Others relate to strengths within the lower-esteem institutions:
- greater staff selection – Teaching intensive institutions with small numbers of research active staff have often made stronger distinctions between staff types, offering research active staff lower teaching and admin loads. While this must be set against higher overall loads, this could still be a net benefit. Of course, given changes in submission criteria post REF 2014, there are increasing numbers of teaching-only staff across the entire university sector.
- targeted support –Many universities have targeted internal funding and research support services. It is hard to compare the total volume of these, but where the university as a whole has a smaller number of research active staff accessing these internal funds and services, so there might be a higher net service level.
- greater expectations – Where external funding, especially ‘cherished’ sources, is rare even small grants are seen as special and often lead to outcomes well out of proportion to the monies received.
- greater investigator input – Because funding levels are lower, this may mean that there is a greater proportion of investigator/academic time (whether or not properly costed!) dedicated to each pound of grant funding; the obverse of ‘overcommitment of big hitters’!
5.5 Potential policy implications
The obvious take-away is that a shift to rebalance funding across the sector is likely to lead to a greater overall volume of high-quality research. The mechanisms for this however may not be easy as UKRI peer review is notoriously resistant to policy nudges. Also this is not about a complete levelling, it is clear that there are centres of excellence producing a large volume of world-leading work, but this seems to carry with it a far less effective tail.
Structurally there may be value in encouraging more projects that cross between facets of the sector nurturing islands of research excellence across the whole of HE and leveraging the greater efficiency of those pockets. Of course, any such initiatives would need to ensure they leverage the best of both, rather than regress to the mean! Devolved nations may be well placed to facilitate and encourage such cross-institutional connections.

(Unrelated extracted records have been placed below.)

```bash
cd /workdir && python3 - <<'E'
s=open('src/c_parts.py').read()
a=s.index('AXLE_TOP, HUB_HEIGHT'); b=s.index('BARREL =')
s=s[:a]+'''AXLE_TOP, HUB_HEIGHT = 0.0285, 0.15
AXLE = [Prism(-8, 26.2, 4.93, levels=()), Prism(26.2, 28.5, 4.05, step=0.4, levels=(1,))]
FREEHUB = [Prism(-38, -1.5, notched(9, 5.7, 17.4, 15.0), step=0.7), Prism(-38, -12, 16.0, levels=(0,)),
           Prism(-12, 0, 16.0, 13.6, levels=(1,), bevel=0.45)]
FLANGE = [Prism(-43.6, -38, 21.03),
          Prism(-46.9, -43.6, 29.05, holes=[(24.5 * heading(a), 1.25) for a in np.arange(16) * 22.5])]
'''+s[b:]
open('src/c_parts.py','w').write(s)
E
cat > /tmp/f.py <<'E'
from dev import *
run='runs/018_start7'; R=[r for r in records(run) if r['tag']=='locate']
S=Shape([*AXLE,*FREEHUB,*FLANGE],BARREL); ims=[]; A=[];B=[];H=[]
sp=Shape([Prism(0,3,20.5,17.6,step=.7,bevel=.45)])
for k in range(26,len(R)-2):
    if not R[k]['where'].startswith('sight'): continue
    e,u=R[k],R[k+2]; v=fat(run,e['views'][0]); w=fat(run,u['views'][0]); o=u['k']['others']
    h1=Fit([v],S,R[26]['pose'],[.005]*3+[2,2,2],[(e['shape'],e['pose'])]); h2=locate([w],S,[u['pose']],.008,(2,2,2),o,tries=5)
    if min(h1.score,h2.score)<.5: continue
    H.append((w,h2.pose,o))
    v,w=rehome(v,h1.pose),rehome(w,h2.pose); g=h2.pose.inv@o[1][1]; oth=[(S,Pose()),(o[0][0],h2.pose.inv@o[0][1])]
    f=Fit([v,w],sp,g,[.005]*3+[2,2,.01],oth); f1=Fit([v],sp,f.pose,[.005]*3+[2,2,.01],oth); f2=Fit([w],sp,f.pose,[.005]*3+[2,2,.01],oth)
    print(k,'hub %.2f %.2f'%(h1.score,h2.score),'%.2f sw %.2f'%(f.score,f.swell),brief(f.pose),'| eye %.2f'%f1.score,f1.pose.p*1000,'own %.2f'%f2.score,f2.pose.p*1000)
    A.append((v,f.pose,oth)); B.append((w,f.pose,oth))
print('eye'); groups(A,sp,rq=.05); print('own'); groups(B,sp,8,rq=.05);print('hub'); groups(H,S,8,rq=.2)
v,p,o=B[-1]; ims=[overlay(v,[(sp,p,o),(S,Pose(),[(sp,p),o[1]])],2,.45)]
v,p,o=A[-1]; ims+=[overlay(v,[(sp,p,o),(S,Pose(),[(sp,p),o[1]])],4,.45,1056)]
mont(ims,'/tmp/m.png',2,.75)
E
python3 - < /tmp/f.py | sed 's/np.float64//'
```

Since the Thatcher years, the government pressure for centres of excellence has focused on creating critical mass. In a digital age, these communities of practice need not be physically based within single institutions. Again, positive pressure may be needed, as cross-institutional collaborations more often seem to be within pre- or post-1992 sectors rather than between them.
We clearly need a better understanding of the factors that make research spend more or less effective. The suggestions in section 5.4 are based purely on the author’s personal experience and anecdotal evidence. This suggests the need for richer studies of academic practice at a more detailed level so that funding policy can be rooted more solidly in evidence and data. This need for ‘science of science policy’ was also one of the recommendations of the Metric Tide report [WA15].